Накануне переезда в гетто из нашей квартиры мама сказала мне те же слова – «завтра мы переезжаем» – и засмеялась. Но я видел, что в глазах у неё стоят слёзы. Она пыталась объяснить мне, как здорово нам будет на новом месте, в новой квартире, потому что она будет маленькая и уютная, и мы все будем жить в одной комнате – и они с папой, и я. Только занавеску повесим посередине. Ведь я же всегда хотел спать с ними в одной комнате… Я и правда хотел.
А папа сказал:
– Главное, чтобы все были здоровы.
Я начал рассказывать Снежку, что лестница уже готова и свисает прямо до земли, и надо только… Я не закончил предложение. А ведь лестница и правда висит там в темноте, и ночью её, скорее всего, никто не заметит, разве что специально зайдёт во двор прогуляться по развалинам. Но что будет завтра утром, когда встанет солнце? А если немцы опять придут сюда с проверкой? Нет, я не могу оставить её висеть вот так, на самом виду. Как же мне поднять лестницу наверх, если сам я ночую в подвале? Спуститься вниз по верёвке? А как я заберусь туда завтра?

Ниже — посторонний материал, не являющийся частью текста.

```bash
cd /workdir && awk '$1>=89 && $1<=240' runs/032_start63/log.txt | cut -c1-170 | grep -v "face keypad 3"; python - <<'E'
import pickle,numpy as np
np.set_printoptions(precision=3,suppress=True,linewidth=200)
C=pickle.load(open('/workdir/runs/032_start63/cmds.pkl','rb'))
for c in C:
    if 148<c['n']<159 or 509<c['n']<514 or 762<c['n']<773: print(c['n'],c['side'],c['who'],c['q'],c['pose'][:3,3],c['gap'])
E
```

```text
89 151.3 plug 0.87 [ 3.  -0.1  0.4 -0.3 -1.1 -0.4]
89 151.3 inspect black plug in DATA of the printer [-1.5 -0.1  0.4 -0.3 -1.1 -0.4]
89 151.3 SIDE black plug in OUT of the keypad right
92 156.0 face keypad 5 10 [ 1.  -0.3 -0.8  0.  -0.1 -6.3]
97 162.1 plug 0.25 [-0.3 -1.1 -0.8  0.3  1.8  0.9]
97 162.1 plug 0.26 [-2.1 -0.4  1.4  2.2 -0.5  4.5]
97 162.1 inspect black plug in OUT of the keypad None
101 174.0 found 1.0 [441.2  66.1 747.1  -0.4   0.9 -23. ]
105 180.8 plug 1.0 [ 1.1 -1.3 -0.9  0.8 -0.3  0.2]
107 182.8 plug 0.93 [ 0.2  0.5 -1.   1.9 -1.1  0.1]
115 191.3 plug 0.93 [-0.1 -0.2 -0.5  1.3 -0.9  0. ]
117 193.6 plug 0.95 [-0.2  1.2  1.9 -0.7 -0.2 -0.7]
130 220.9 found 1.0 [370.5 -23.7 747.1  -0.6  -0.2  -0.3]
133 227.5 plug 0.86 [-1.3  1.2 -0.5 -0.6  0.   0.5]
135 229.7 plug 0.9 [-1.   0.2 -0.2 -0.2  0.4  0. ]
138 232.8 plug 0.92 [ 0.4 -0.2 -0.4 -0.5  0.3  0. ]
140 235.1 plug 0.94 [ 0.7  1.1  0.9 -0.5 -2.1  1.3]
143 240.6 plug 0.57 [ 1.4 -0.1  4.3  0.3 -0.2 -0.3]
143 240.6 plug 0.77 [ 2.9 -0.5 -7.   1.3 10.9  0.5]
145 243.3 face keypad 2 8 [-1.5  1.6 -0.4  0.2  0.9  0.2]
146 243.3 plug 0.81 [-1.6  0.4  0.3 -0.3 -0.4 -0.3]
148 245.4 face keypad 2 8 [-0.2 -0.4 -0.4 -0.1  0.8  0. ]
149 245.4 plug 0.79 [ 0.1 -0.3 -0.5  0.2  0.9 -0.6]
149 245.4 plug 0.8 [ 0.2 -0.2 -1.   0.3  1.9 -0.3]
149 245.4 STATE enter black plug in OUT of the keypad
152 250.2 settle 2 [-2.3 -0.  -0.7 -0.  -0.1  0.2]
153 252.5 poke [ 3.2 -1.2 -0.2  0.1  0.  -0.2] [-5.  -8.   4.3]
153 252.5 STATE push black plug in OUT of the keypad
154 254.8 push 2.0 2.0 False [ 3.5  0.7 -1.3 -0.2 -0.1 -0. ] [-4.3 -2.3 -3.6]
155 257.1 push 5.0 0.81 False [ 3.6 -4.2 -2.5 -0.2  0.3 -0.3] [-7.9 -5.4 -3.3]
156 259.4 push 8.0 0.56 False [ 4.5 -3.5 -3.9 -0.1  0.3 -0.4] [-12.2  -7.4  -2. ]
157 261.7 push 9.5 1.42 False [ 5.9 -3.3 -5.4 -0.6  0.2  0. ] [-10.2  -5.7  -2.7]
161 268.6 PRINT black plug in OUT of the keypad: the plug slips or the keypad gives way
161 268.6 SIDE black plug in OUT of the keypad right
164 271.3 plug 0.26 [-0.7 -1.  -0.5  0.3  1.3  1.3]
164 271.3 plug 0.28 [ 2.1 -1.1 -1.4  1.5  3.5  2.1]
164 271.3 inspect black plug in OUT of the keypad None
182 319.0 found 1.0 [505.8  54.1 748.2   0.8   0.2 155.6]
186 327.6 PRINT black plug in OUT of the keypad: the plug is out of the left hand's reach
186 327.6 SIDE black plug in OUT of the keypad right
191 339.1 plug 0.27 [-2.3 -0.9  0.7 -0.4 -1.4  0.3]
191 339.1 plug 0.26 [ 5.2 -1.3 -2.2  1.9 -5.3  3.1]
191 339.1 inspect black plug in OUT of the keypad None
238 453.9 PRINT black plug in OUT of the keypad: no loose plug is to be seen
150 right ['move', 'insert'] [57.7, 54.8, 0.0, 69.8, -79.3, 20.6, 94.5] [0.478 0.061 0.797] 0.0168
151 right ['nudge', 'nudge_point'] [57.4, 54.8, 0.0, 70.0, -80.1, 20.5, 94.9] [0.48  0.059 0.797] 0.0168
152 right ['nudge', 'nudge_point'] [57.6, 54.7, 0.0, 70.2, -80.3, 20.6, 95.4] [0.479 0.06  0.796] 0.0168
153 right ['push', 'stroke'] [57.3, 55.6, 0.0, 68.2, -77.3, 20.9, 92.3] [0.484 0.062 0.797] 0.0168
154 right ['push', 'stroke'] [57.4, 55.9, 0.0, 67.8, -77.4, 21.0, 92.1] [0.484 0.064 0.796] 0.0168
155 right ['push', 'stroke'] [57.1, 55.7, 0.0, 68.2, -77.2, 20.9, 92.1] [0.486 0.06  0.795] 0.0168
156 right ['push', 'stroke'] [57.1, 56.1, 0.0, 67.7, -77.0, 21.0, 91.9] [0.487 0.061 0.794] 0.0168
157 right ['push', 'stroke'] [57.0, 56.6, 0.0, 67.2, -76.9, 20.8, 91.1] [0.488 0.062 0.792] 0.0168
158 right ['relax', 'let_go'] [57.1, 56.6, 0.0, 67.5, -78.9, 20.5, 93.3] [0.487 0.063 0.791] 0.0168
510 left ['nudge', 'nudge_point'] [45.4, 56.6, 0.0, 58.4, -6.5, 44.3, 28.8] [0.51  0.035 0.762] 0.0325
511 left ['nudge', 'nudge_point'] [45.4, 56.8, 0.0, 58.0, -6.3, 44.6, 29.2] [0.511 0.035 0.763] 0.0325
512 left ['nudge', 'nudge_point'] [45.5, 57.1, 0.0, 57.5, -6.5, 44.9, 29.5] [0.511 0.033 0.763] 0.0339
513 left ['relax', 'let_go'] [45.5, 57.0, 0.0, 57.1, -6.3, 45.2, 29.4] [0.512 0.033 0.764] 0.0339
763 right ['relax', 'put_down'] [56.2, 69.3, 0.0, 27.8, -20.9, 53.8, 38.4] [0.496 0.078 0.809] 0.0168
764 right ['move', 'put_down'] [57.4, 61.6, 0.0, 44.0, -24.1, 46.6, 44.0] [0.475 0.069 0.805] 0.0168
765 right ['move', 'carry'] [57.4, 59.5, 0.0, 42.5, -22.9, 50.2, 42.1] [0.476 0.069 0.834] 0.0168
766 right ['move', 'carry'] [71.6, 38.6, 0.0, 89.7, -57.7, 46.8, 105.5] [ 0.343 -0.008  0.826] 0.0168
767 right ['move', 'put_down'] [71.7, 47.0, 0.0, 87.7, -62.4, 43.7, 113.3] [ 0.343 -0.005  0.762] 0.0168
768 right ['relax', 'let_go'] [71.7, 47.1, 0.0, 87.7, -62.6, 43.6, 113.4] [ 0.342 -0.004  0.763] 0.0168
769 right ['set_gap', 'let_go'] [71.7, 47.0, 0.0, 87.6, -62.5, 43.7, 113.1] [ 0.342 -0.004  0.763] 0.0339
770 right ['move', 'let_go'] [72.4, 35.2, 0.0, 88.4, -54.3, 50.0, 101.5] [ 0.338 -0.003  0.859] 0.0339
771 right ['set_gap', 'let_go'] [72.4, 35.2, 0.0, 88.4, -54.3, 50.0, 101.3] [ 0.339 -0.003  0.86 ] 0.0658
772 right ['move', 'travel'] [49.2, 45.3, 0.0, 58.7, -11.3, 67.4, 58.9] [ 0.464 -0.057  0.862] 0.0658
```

Я должен придумать, как спускать лестницу сверху, если я нахожусь внизу. У меня совсем не осталось сил думать. Слишком много мыслей для одного дня. Я просто взял плед и простыню, чтобы не спать прямо на обломках, пуховое одеяло, чтобы накрыться, подушку и, конечно же, коробочку со Снежком. Всё это я увязал в один тюк, закрепил на поясе и с трудом, но всё-таки смог подняться со всем этим добром по лестнице. Немного подумав, я снова спустился в подвал и забрал оттуда всю еду, которая у меня оставалась. Еда беспокоила меня сейчас больше всего. С каким-то почти праздничным чувством я поднял на свой «островок» лестницу, залез в подоконный шкаф и закрыл за собой дверцы.
В шкафу было два вентиляционных отверстия. Это были круглые дырки с металлическими заслонками, которые можно было поднимать и опускать, если надо открыть или закрыть вентиляцию. У нас в старом доме тоже были такие. Я заснул с хорошим чувством, ощущая себя настоящим домовладельцем. Проснувшись с первыми лучами солнца, я встал и, едва заслышав звук машин и повозок на польской стороне, принялся убирать своё новое жилище. Я собрал и сбросил вниз все обломки и мусор, вычистил как мог пол. Как только с этим было покончено, я торопливо спустился вниз, собрал все свои вещи и поочерёдно поднял всё к себе наверх: одежду, бутылки с водой, книги. Матрас я никак не мог затащить по верёвочной лестнице. Решил, что попозже схожу в соседний дом и возьму ещё одно пуховое одеяло или даже парочку. И тут мне пришло в голову проверить, есть ли в кране вода. Этажом выше она была, так почему бы ей не быть и здесь?